Those Hazy Crazy Days of Summer by Pat Cirrincione
Songs from the past have been haunting me lately. Words from a George Gershwin tune about “Summer time, and the livin’ is easy.” Songs describing those “hazy, crazy days of summer.”
It got me thinking about growing up on the west side of Chicago in the late fifties and early sixties. Summer time—hot and humid lazy days, sleeping in, riding my bike around the neighborhood, visiting friends, my grandmother’s lemonade, and a feeling of contentment. Summer time—no school, no homework, no worries about exams, spelling lists or memorizing the times tables. Just lazy days, filled with joy, the cold refreshment of the sprinkler in the back yard and hot dogs. I loved those days!
For several years, family summers were spent out in Wheaton at the Off the Street Club day camp, which is still there, off Orchard Road, behind Arrowhead Golf Course. My mom was the camp cook, which meant that my siblings and I spent the summer in the wide-open countryside, and away from the city life with its myriad of people, noises and neighborhood friends.
The camp day began at six a.m. when the overnight campers were roused from bed to help set up the tables for breakfast and get ready for the day campers who arrive around nine a.m. Once the day campers arrived, it was nonstop activity until bedtime.
We biked to Herrick Lake where we learned to row a boat until we were comfortable with the oars (which meant when we stopped turning the boat in circles). We hiked through the woods and were taught about the plants and animals we never saw in the city. Once a month some of us would take a bike hike to the Batavia Quarry to go swimming, while other less adventuresome campers came by bus.
If you were an overnight camper on Tuesday evening, around nine p.m., the camp director Auguste Mathieu would take us out on the golf course and teach us about the constellations in the inky black sky. I learned to swim at the camp pool and learned what plants we could and couldn’t eat in the forest that surrounded us. We even learned to bury the garbage so the raccoons wouldn’t get into the trash and leave a mess. Days were filled with crafting, staging plays, playing baseball, and at night, sitting around the campfire while our counselors told ghost stories. Compared to the city, the air was cool, the outdoors a plethora of delight and beautiful silence at night.
I just loved summer. Except for the bugs, but that’s another story.

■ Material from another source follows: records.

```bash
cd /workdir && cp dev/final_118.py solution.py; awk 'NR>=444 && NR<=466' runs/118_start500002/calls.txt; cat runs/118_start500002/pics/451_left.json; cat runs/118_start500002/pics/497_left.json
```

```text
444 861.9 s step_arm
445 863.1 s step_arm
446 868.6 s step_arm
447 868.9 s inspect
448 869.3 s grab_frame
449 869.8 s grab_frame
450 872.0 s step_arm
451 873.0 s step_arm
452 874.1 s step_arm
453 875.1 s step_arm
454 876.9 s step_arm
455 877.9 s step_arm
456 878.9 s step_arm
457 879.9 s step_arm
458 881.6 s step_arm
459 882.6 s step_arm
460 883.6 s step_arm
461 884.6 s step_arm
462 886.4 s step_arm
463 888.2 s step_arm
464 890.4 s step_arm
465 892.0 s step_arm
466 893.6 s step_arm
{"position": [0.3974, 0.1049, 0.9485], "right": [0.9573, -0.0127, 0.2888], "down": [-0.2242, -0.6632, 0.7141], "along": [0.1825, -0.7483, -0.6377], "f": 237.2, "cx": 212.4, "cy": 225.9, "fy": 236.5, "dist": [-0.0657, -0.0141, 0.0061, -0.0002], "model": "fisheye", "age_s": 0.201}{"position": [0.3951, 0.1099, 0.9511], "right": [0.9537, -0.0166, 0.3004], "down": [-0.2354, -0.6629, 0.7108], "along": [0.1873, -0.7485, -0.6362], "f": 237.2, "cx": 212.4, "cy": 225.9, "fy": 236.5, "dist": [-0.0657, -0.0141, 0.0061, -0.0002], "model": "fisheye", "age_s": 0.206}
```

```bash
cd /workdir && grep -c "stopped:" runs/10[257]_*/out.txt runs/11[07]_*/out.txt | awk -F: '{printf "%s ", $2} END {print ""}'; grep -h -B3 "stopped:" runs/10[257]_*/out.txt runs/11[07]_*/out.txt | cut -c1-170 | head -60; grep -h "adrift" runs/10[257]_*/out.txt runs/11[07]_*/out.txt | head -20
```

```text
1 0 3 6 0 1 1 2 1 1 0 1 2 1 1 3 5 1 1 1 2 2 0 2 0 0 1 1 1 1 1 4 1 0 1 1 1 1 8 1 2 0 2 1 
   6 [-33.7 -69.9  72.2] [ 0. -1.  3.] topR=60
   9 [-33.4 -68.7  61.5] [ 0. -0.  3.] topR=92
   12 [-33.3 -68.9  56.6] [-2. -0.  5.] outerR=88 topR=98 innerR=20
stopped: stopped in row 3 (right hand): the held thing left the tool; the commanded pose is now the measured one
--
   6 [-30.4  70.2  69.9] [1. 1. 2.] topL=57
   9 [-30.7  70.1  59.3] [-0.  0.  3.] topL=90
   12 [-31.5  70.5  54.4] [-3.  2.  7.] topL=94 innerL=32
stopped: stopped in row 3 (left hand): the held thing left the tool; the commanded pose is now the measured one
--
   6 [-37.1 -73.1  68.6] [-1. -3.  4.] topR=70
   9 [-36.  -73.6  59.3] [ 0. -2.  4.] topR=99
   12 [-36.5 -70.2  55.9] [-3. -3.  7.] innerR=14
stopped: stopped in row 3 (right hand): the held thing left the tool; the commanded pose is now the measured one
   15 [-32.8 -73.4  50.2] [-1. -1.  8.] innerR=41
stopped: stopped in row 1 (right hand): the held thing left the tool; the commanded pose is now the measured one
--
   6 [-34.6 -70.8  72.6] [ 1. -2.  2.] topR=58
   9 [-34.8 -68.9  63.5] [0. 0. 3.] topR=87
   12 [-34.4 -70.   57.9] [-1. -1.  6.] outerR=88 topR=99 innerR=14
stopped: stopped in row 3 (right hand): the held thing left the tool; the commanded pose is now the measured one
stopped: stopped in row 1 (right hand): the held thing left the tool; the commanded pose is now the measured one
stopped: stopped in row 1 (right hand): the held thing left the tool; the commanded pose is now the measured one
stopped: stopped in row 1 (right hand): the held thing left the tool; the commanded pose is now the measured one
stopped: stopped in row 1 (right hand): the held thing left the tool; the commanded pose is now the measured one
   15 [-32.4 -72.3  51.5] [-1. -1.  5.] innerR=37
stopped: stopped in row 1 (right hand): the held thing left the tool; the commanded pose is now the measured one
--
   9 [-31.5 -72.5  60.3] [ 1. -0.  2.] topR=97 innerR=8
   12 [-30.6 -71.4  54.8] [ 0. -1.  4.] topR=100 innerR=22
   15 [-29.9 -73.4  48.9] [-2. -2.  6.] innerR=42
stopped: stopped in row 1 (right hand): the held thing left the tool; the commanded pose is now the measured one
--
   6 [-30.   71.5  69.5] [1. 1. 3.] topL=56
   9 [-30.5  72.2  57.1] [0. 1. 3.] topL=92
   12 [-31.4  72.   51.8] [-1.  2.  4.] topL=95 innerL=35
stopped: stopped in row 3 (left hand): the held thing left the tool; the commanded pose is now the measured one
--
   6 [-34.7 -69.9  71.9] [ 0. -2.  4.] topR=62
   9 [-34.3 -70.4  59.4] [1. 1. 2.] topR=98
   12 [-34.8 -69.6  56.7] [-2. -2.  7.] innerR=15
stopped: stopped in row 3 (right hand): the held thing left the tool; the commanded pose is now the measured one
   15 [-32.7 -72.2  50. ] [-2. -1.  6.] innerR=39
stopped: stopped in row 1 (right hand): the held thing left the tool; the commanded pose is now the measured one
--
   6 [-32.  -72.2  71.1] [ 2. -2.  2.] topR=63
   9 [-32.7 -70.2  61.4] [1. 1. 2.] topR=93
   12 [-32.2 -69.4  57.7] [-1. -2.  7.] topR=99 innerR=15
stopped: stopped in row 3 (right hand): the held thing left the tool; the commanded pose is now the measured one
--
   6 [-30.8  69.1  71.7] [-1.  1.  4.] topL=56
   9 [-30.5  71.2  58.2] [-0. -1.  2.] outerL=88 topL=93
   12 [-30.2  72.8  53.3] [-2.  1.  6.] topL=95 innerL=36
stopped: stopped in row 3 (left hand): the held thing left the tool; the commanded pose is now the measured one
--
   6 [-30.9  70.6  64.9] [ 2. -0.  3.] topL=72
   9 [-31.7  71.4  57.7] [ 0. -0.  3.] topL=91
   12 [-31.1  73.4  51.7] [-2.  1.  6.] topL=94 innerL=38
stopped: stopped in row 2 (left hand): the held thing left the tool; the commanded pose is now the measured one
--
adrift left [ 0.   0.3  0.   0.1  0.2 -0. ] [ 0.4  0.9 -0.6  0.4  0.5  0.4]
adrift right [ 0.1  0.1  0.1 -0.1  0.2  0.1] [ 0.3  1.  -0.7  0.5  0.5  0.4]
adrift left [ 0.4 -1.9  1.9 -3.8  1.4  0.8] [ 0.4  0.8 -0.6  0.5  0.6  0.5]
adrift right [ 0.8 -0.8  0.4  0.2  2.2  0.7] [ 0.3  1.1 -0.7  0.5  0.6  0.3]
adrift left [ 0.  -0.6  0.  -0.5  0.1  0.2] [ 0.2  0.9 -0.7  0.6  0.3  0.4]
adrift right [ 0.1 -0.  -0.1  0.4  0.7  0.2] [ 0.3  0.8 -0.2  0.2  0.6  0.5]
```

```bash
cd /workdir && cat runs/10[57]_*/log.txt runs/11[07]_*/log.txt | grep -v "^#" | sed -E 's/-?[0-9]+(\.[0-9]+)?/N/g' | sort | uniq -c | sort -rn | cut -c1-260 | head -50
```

But those summers end, and before you know it you are longing to be older, ready to move on to other adventures. Little do you realize that with that dream comes responsibilities you may or may not ever be ready for. I remember going to my first job interview and asking if I could have the summers off to work at the camp in Wheaton as a counselor. My new employer looked at me like I had two heads and said that wasn’t going to be possible. I was crestfallen, but what could one do? I had gotten my wish to become older, and there I was, stuck in a grown-up world, with grown up things to accomplish. Summer jobs to pay for college. Then a job to pay for a car. Then a job to pay for anything and everything. Now, don’t get me wrong. I’m not complaining, I have had some terrific and interesting jobs, but I never had camp again. Those carefree days turned into different days, filled with other wishes and dreams that kept me busy, and enjoying most every moment.
And those camp-filled summers? Well, I can still point out some of the constellations in the night sky, but don’t ask me what you can and can’t eat in the forest. Even though I quickly forgot how to row a boat without going around in circles, I haven’t forgotten some of the ghost stories I heard around a campfire in the evenings. And the camp? Well, its still there, waiting for me to drive down the lane, park my car by the pole barn that stored the camp bus and lawn mowers, and other camp paraphernalia and remember the fun I had in the summer time when the living was lazy.